Archiv für März 2008

Leserbrief zum Artikel „Dresden lädt zum Februarfest“ in der Jungle World 06/08:

Hier mein Leserbrief auf den Artikel „Dresden lädt zum Februarfest“ in der Wochenzeitung Jungle World 06/08 vom 14. Februar 2008:

No peace
Das Phänomen, dass sich zivilgesellschaftlicher Anti-Nazi-Protest im Osten nicht mobilisieren lässt, erstreckt sich nicht nur auf den Trauermarsch in Dresden. Selbiges ließ sich auch beim »Sachsentag« der JN 2007 oder dem »Pressefest der Deutschen Stimme« 2006 (beides Dresden-Pappritz) feststellen.

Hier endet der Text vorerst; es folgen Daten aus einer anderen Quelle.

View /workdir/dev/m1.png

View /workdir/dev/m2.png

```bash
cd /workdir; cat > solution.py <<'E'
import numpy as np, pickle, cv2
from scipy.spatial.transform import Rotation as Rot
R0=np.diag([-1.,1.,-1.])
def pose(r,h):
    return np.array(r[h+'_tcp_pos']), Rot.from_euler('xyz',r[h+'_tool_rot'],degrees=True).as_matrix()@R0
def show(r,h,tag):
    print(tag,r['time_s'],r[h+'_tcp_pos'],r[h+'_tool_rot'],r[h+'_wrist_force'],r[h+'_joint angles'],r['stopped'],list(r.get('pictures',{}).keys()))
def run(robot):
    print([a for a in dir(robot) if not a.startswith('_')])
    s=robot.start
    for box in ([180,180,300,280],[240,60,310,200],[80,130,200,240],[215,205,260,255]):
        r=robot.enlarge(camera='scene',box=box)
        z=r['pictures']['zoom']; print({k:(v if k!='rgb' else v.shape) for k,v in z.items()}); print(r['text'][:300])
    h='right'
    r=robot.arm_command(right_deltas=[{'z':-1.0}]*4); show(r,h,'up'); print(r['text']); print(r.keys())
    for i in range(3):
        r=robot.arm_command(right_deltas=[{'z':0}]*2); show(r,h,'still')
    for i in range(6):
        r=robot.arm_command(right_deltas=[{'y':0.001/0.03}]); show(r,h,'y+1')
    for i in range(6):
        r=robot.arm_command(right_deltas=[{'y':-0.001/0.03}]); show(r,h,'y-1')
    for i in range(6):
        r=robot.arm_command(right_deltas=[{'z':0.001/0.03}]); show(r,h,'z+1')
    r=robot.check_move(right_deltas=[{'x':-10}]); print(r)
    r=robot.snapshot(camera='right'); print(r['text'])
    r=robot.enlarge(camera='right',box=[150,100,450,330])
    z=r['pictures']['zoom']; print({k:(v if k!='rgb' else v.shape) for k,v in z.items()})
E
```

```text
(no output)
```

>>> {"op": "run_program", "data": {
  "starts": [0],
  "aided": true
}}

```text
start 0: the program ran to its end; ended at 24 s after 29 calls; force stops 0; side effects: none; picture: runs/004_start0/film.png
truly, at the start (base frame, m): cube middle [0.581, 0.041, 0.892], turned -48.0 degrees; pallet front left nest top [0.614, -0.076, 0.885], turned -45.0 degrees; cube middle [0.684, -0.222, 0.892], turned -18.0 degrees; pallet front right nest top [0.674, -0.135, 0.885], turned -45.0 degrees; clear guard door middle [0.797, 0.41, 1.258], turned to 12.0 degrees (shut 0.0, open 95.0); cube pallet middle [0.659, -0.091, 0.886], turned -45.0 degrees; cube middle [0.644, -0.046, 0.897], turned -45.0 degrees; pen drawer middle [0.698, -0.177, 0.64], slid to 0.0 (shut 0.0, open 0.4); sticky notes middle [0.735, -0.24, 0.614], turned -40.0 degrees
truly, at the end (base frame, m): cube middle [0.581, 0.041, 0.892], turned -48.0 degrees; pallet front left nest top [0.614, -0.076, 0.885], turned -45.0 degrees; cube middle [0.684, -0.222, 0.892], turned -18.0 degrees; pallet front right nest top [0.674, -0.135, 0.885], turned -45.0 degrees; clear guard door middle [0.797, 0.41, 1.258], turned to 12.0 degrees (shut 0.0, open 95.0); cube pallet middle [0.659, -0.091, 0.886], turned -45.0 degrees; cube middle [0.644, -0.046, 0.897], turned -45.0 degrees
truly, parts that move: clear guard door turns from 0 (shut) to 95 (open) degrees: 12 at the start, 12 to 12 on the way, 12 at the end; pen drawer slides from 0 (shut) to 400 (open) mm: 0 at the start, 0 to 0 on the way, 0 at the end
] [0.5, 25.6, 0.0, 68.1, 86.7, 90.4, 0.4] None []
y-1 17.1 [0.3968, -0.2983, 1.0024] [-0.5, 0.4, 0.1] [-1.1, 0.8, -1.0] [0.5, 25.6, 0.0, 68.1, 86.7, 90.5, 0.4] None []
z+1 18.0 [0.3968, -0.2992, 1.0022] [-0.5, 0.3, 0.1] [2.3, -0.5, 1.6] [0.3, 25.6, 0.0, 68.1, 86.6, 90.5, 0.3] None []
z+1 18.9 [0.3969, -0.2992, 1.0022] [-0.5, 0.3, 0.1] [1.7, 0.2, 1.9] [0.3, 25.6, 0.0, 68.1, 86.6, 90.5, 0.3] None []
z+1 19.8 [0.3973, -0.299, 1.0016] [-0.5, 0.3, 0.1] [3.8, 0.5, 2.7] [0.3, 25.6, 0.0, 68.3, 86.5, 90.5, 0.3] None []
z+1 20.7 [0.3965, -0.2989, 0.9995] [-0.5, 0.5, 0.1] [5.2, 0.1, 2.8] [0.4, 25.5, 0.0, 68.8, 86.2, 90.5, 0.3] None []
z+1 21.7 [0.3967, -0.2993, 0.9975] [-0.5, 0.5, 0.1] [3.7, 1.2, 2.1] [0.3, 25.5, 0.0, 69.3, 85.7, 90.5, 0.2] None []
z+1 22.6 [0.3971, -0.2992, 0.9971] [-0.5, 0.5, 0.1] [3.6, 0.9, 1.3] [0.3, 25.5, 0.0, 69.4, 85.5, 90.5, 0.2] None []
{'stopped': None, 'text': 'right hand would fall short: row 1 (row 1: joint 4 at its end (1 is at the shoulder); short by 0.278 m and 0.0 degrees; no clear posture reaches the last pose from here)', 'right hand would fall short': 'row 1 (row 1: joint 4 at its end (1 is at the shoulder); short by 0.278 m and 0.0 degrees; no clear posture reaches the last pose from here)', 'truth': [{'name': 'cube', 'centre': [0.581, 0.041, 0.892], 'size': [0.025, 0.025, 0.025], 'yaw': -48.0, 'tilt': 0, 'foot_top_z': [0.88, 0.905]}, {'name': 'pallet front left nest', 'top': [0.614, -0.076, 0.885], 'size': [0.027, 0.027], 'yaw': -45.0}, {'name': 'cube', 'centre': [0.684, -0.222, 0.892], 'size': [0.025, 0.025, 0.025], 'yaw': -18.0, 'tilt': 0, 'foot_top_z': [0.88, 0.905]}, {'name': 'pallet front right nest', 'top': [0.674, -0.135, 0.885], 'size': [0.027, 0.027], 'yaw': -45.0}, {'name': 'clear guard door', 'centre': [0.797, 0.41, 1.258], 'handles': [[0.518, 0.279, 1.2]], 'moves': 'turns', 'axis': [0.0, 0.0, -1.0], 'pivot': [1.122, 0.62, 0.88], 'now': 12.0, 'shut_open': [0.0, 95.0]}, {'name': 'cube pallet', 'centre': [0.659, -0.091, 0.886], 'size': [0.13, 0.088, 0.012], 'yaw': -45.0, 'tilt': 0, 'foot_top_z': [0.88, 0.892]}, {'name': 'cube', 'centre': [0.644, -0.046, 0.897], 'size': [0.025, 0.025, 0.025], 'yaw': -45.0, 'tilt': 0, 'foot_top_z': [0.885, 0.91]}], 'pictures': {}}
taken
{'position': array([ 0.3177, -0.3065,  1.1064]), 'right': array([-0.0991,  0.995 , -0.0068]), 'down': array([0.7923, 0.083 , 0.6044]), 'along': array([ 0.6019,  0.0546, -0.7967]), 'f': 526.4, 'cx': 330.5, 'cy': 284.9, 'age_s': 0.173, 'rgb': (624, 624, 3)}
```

Bis auf wenige – lobenswerte –Ausnahmen (meist betroffene und allein gelassene AnwohnerInnen) gab es keinerlei bürgerlichen Gegenprotest. Diese gesellschaftliche Wüste dürfte auch mit der dünnen Decke von Gewerkschaften, Parteien etc. zusammenhängen und mit dem geringen MigrantInnen-Anteil im Osten. In Westdeutschland kommt genau aus diesen Reihen ja der meiste Protest. Trotz der Verlautbarungen und der medienwirksamen aus Lichtern gebastelten Anti-Nazi-Botschaften durch die bürgerlichen Trauermarsch-TeilnehmerInnen sind die BürgerInnen weder bereit, sich den Nazis wirklich in den Weg zu stellen noch ihre inhaltlichen Gemeinsamkeiten (Kontextlosigkeit, Verteufelung der Alliierten etc.) mit dem braunen Pack zu reflektieren und daraus etwaige Veränderungen abzuleiten. Daher ist ein Appeasement an die Dresdner BürgerInnen nicht notwendig.